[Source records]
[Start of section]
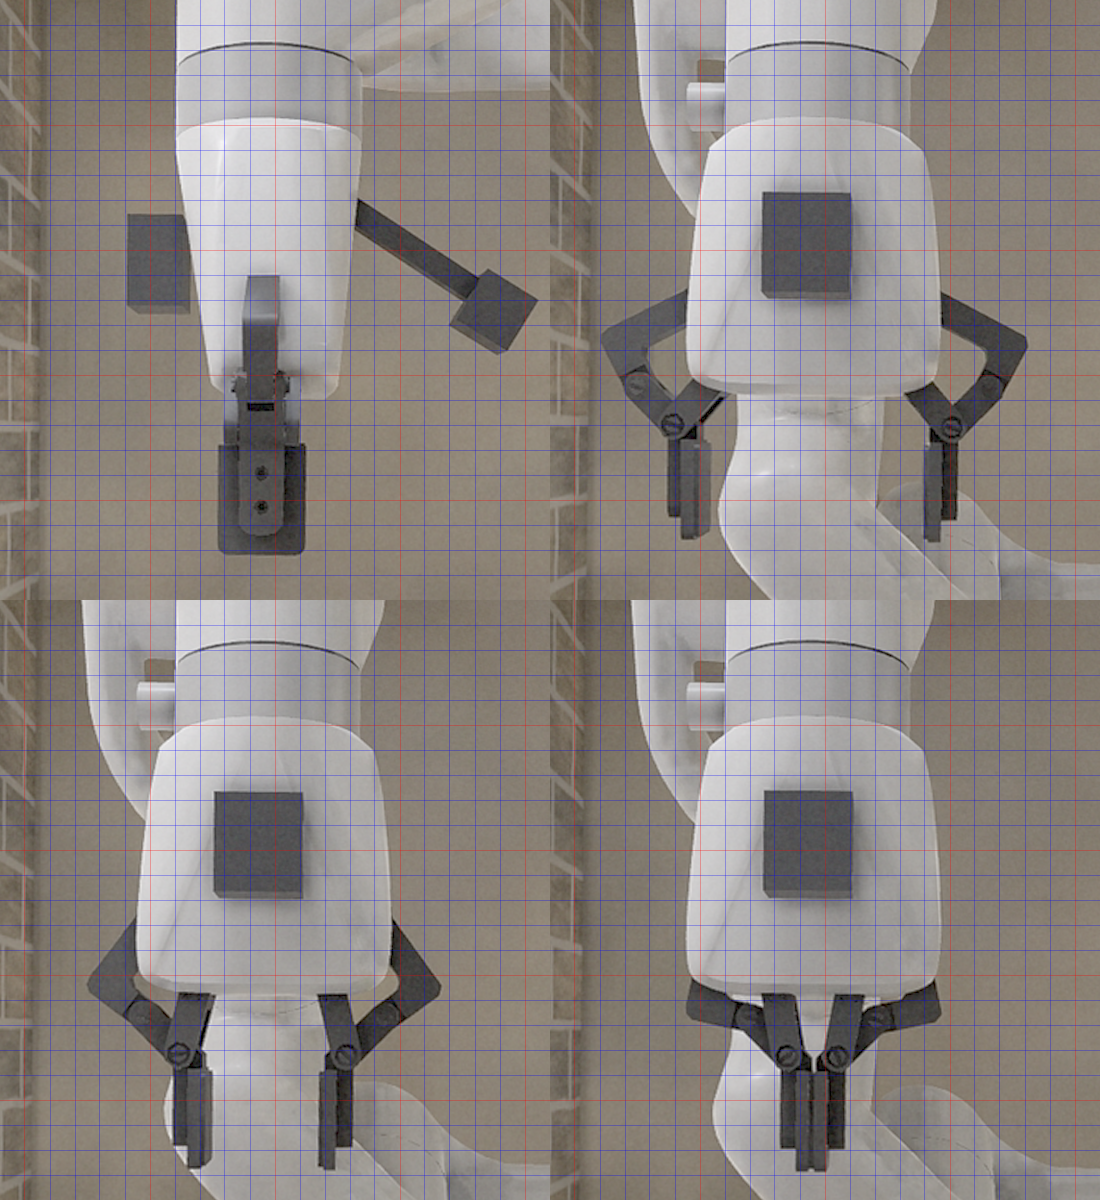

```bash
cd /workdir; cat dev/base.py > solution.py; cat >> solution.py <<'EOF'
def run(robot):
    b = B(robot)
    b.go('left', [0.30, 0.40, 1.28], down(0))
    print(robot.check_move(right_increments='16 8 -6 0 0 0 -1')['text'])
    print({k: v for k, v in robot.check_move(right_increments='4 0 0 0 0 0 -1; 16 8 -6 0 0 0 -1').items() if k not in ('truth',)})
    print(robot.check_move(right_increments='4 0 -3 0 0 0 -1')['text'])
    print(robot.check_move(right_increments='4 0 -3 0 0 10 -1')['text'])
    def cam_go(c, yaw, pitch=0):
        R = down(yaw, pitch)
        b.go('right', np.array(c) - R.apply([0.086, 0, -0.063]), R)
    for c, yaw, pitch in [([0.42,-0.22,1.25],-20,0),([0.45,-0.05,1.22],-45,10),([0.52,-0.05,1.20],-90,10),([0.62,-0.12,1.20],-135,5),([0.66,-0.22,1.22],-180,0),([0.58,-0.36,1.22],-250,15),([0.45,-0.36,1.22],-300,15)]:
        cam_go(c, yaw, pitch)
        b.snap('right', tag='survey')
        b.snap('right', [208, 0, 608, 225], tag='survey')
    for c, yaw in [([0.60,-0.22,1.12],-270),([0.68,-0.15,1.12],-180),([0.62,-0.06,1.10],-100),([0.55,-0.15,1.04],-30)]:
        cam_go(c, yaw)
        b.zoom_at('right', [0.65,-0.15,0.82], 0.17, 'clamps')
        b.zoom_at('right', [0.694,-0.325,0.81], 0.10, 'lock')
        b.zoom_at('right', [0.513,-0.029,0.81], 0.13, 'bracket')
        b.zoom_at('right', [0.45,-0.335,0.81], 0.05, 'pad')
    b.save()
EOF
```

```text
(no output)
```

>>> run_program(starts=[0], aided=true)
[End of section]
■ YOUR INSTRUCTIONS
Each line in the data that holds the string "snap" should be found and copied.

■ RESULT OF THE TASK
        b.snap('right', tag='survey')
        b.snap('right', [208, 0, 608, 225], tag='survey')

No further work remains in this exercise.